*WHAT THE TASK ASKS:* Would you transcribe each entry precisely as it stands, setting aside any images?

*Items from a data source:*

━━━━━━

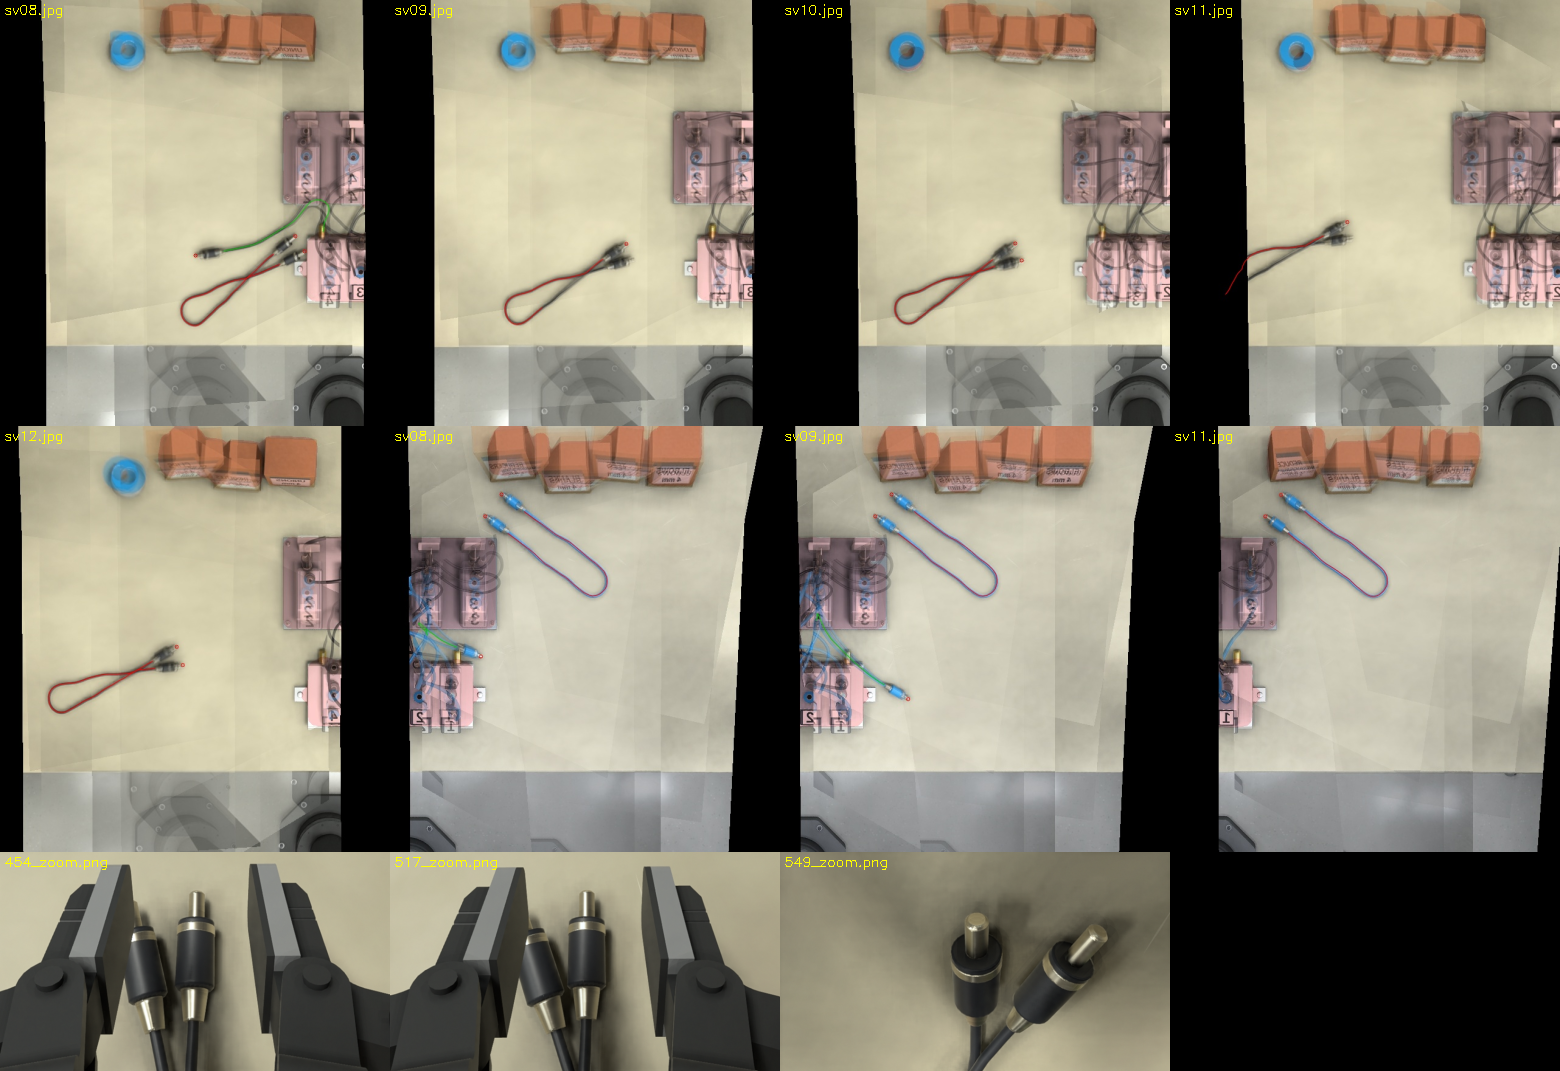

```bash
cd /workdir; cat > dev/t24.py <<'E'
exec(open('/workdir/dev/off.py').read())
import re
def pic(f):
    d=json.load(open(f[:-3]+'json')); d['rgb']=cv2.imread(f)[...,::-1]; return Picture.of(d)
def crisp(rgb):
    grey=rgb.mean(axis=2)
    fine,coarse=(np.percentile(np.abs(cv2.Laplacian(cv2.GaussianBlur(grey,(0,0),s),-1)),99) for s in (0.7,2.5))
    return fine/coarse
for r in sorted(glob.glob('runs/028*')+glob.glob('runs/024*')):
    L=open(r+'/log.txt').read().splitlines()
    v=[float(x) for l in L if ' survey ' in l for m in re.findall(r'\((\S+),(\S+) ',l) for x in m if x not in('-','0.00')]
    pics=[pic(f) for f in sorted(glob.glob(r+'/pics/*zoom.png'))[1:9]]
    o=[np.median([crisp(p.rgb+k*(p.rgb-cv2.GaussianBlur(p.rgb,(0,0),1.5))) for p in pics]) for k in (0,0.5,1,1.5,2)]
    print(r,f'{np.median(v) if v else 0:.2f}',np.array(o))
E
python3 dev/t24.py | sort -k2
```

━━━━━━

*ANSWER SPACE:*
```bash
cd /workdir; cat > dev/t24.py <<'E'
exec(open('/workdir/dev/off.py').read())
import re
def pic(f):
    d=json.load(open(f[:-3]+'json')); d['rgb']=cv2.imread(f)[...,::-1]; return Picture.of(d)
def crisp(rgb):
    grey=rgb.mean(axis=2)
    fine,coarse=(np.percentile(np.abs(cv2.Laplacian(cv2.GaussianBlur(grey,(0,0),s),-1)),99) for s in (0.7,2.5))
    return fine/coarse
for r in sorted(glob.glob('runs/028*')+glob.glob('runs/024*')):
    L=open(r+'/log.txt').read().splitlines()
    v=[float(x) for l in L if ' survey ' in l for m in re.findall(r'\((\S+),(\S+) ',l) for x in m if x not in('-','0.00')]
    pics=[pic(f) for f in sorted(glob.glob(r+'/pics/*zoom.png'))[1:9]]
    o=[np.median([crisp(p.rgb+k*(p.rgb-cv2.GaussianBlur(p.rgb,(0,0),1.5))) for p in pics]) for k in (0,0.5,1,1.5,2)]
    print(r,f'{np.median(v) if v else 0:.2f}',np.array(o))
E
python3 dev/t24.py | sort -k2
```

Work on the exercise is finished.